Skittish Investors Toss Their Chips

 

First-quarter earnings have offered no shortage of sunny news to bolster tech stocks. Trouble is: nobody cared, judging from the sea of red last week.

The bloodbath has been worst in chip stocks: Last week, the Philadelphia Stock Exchange Semiconductor Index sank 9.2%, falling below its 200-day moving average. The bellwether chip index now resides more than 20% below its January peak of 560; technically speaking, that's bear market territory.

Above all, investors are seeking to avoid the losses of the last tech bust, when many held on too long as cyclical stocks entered a brutal downturn. Currently, investors in the most volatile segment of tech -- semiconductors -- are rushing to take profits at what many consider to be the peak of the industry's upcycle.

"The real money to be made in deep cyclicals like semis was when things looked bleak about a year ago. It's hard to at this point in the cycle," said Chris Casey, head of portfolio management at Boston Private Bank, an investment management firm with $1.95 billion in assets.

More proof that Wall Street has grown much harder to please emerged Friday, when the SOX sank 1.6% to 443 despite better-than- expected quarterly sales guidance from leading global foundry Taiwan Semiconductor(TSM Quote).

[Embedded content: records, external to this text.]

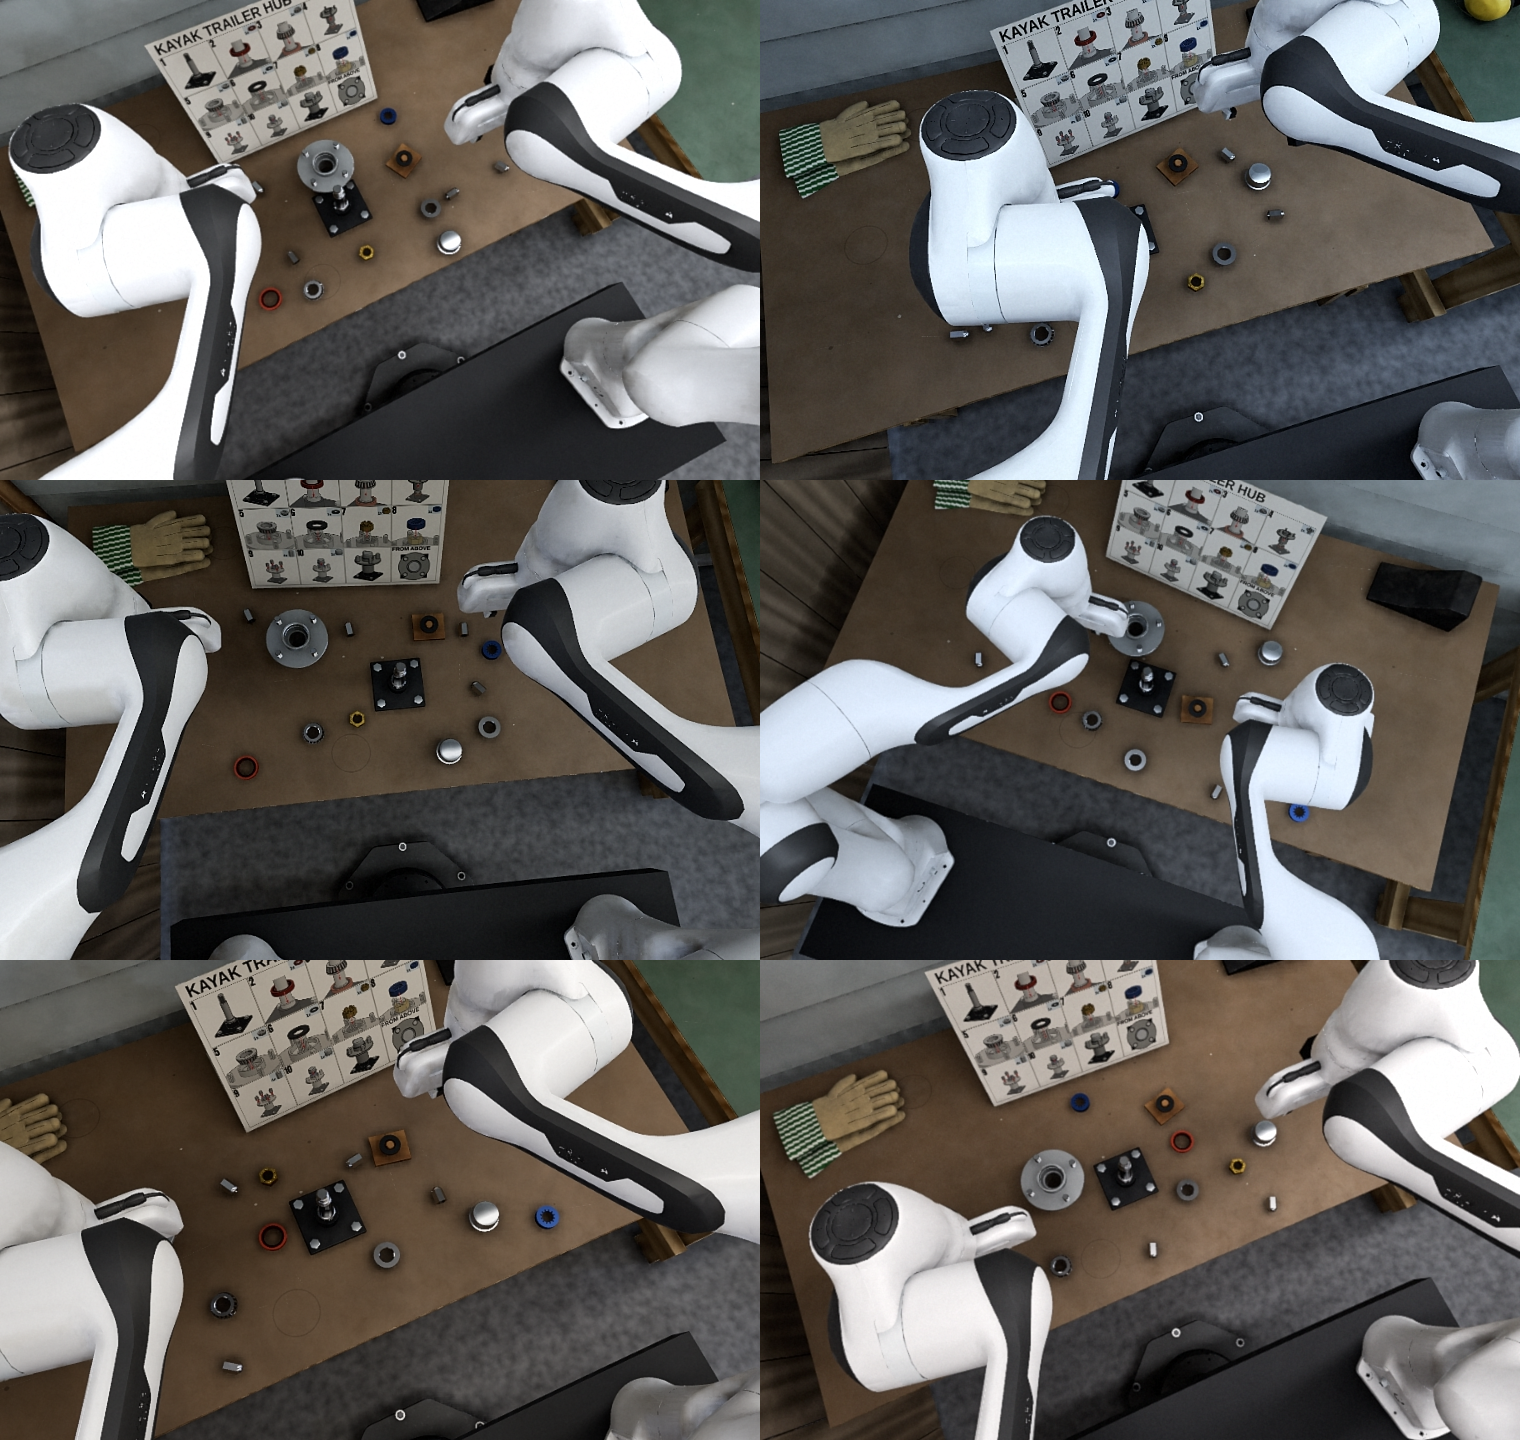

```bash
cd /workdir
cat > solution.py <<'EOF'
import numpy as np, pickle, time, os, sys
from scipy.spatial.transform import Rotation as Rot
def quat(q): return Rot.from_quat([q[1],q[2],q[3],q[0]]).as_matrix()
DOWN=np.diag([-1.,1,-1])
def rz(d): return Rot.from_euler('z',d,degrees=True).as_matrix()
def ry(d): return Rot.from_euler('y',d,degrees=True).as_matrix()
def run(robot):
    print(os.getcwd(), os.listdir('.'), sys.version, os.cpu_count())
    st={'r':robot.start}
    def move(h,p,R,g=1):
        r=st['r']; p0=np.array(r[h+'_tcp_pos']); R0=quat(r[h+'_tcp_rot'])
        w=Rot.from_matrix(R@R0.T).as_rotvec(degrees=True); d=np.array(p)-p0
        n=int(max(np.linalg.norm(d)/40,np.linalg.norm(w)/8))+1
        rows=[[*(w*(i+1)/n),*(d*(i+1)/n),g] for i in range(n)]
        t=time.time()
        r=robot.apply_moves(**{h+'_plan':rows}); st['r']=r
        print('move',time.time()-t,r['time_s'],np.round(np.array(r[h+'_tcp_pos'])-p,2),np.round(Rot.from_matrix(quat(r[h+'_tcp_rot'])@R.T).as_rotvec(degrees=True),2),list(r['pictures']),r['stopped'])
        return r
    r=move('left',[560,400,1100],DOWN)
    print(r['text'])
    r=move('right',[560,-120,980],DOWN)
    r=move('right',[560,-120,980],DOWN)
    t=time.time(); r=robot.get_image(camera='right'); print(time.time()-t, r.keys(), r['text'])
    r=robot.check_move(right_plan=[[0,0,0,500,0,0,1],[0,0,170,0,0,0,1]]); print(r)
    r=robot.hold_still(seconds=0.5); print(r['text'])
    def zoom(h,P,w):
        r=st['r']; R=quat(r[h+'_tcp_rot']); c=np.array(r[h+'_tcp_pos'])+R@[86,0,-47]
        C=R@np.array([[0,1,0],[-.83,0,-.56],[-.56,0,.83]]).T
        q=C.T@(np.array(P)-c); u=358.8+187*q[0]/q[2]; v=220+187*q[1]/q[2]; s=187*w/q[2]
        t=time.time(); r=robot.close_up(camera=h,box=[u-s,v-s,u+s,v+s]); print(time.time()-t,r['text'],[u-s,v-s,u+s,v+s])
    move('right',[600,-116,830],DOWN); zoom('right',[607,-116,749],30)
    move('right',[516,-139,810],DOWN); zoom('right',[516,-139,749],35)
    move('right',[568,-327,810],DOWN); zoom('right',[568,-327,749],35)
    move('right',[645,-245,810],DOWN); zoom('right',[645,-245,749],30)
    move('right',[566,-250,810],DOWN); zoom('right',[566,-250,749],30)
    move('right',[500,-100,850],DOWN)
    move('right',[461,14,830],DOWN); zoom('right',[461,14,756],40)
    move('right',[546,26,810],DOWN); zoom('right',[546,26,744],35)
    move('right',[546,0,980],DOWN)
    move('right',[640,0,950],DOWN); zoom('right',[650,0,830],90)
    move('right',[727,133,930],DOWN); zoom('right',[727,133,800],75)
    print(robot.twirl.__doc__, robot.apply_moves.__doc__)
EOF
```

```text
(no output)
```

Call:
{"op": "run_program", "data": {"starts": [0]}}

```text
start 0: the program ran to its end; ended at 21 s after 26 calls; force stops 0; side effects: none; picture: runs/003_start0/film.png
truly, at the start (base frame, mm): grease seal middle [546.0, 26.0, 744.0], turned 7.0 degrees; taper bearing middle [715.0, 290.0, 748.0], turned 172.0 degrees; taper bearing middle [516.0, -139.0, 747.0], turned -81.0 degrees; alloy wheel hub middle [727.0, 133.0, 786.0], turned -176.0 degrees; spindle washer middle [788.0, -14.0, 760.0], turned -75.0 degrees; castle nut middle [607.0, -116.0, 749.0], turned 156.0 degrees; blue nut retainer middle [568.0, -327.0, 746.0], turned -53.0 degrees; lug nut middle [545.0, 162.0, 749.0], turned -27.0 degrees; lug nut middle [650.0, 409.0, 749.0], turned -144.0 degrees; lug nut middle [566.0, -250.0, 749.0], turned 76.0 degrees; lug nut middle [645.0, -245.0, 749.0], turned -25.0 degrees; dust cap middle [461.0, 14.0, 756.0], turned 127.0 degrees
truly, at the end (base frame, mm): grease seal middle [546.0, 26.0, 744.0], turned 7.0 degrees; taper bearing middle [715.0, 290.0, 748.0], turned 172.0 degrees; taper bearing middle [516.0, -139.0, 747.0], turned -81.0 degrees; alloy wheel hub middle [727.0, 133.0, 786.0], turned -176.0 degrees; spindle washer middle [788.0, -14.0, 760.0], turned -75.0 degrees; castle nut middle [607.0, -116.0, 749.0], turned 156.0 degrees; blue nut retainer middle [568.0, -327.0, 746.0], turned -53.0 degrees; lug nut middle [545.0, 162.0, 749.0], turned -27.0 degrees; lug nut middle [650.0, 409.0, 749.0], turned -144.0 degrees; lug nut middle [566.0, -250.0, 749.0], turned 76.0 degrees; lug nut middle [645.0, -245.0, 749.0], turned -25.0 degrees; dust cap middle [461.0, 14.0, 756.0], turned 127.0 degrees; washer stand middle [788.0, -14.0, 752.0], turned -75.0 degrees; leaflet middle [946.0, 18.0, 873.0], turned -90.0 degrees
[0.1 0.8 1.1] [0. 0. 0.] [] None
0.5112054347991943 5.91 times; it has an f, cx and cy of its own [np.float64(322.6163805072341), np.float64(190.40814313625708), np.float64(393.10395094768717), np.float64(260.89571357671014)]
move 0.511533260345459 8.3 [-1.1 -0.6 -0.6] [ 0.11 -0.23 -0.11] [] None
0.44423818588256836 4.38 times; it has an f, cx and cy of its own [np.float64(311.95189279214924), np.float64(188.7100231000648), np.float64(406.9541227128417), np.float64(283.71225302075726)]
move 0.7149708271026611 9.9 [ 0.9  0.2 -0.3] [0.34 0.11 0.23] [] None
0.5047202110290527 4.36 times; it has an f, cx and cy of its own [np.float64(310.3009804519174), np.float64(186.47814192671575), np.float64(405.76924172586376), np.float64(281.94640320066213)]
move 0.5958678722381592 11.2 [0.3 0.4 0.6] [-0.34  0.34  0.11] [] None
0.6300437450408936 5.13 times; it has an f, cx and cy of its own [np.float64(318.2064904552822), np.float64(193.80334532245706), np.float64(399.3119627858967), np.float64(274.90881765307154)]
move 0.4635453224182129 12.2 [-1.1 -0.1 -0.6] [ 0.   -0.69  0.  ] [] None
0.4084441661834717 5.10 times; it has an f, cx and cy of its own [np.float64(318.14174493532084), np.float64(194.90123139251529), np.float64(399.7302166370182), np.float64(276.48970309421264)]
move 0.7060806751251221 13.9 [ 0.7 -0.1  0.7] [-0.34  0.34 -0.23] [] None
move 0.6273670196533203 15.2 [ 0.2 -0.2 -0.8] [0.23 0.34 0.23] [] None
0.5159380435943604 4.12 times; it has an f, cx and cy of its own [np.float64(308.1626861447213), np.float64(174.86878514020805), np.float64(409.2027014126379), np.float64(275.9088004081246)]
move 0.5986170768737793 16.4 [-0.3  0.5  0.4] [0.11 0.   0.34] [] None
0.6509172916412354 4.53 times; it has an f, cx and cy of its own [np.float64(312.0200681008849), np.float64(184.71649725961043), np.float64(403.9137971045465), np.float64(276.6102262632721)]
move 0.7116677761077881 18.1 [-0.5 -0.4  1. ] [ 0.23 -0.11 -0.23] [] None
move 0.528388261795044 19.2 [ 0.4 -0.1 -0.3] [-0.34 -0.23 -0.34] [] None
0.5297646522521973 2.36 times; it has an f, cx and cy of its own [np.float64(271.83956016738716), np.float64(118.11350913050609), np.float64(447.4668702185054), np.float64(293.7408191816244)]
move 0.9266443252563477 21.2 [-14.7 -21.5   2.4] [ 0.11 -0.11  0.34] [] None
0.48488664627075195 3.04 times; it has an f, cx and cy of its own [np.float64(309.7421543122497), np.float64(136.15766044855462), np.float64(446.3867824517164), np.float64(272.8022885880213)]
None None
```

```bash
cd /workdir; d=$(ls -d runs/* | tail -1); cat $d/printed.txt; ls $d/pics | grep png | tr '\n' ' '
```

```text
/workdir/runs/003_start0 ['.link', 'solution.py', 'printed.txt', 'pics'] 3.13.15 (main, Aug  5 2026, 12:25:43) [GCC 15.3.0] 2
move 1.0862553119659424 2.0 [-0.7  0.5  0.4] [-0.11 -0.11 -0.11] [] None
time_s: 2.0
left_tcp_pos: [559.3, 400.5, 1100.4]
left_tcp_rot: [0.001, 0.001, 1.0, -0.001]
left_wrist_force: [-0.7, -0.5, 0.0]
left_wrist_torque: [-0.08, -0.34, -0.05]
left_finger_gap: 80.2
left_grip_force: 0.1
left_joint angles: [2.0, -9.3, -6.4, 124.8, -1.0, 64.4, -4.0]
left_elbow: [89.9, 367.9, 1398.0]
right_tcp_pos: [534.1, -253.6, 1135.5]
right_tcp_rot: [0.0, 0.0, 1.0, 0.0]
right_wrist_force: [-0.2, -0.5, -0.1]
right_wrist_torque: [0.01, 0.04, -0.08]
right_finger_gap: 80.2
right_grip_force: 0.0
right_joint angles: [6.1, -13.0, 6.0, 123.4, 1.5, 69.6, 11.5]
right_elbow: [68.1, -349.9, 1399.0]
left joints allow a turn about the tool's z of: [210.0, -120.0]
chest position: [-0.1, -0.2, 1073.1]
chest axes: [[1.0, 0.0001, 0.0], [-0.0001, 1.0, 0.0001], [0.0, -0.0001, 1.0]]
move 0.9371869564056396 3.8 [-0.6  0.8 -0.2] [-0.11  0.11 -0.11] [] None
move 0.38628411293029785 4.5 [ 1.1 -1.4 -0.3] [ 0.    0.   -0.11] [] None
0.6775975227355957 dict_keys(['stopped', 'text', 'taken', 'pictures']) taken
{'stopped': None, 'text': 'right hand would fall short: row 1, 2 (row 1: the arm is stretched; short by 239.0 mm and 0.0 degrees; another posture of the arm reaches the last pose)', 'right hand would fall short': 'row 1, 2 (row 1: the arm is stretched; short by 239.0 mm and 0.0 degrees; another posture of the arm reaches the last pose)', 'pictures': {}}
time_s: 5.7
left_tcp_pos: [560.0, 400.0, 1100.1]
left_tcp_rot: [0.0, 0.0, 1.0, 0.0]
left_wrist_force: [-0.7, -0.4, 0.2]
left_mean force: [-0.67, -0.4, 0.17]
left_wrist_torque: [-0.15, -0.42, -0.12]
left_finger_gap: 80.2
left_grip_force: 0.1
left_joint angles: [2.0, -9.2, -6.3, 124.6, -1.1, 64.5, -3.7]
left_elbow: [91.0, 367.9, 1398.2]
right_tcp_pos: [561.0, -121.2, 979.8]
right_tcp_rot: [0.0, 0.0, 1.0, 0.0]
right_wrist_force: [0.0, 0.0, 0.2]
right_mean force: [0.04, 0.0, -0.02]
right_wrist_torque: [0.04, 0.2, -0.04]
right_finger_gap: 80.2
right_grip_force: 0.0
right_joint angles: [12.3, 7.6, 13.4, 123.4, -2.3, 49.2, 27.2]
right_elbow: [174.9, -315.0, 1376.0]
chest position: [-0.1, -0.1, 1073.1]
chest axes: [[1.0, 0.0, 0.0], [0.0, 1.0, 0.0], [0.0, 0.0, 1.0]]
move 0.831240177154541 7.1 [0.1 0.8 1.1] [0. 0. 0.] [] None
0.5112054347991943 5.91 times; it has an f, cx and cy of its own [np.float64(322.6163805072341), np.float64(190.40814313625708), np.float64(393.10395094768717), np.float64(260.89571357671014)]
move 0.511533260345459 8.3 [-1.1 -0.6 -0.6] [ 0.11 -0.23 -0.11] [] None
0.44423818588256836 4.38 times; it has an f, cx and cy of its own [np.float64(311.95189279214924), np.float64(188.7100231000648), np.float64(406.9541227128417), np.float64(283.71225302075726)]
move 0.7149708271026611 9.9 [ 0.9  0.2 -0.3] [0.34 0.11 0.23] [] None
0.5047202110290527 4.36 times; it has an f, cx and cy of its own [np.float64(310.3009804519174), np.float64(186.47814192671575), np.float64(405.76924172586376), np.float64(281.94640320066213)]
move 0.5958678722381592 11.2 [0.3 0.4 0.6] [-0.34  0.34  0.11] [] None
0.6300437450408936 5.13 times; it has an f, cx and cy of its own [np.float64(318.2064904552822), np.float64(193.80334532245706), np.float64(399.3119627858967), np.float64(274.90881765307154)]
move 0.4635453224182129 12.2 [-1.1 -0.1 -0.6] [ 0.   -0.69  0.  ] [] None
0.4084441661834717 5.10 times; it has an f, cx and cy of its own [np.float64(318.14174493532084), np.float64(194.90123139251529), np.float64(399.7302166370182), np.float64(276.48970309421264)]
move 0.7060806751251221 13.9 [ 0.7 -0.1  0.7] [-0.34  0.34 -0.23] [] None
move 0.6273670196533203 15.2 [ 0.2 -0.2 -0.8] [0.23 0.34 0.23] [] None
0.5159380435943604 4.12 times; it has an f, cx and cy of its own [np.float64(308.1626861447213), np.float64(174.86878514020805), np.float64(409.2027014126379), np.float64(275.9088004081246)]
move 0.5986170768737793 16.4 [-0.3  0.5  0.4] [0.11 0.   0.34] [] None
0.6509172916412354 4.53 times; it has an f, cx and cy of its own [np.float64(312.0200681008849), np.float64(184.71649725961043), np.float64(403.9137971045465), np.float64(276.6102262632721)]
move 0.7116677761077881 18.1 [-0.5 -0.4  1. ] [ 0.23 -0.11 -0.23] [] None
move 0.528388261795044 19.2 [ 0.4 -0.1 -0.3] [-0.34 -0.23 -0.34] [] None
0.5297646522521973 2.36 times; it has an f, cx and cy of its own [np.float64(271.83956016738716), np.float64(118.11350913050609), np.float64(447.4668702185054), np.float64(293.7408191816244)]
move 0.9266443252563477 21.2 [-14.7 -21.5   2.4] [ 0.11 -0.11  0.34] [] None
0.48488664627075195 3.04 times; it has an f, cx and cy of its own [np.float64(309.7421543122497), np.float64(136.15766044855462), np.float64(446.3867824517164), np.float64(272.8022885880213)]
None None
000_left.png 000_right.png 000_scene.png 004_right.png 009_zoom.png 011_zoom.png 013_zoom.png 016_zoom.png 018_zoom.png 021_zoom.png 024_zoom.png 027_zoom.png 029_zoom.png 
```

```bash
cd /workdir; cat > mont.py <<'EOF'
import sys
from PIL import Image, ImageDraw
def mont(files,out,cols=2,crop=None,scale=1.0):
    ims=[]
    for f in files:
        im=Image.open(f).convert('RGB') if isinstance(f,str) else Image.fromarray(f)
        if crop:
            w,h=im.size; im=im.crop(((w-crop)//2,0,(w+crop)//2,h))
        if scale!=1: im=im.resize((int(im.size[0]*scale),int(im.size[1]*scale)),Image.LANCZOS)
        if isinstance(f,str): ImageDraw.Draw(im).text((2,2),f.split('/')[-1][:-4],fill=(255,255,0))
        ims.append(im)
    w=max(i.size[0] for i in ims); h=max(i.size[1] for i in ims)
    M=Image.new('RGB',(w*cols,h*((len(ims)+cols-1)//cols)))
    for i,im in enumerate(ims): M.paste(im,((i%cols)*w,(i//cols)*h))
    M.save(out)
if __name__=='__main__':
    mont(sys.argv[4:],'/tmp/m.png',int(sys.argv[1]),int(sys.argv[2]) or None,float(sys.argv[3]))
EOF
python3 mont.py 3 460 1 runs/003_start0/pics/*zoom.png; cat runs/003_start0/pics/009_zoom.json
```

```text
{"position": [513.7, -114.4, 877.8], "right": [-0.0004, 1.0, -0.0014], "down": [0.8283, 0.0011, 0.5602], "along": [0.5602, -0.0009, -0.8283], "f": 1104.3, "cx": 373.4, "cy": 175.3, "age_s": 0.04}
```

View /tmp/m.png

Normally, chip investors would be cheered by news of unexpectedly strong demand.

In fact, a slew of companies recently bested Wall Street's sales expectations only to see their shares take a hit, including chipmakers Skyworks,(SWKS Quote), Texas Instruments(TXN Quote) and Xilinx,(XLNX Quote), as well as chip-equipment plays Novellus(NVLS Quote) and Lam Research(LRCX Quote).

The market's dismissal of sunny forecasts reflects what Bernard Diggins, a partner at the investment management firm of Gardner Lewis, described as "more rational analysis on multiples" amid concerns about interest rates and capacity utilization.

Higher interest rates make stocks relatively less attractive to Treasuries, where yields have risen sharply in anticipation of Federal Reserve tightening. Rate hikes would also hurt stocks by increasing the cost of capital, making it harder for companies to finance expansion. With relatively little debt, tech companies would be less directly affected than other sectors. But rising interest rates could dampen demand from potential technology customers if companies and consumers are forced to earmark more of their cash to service debt.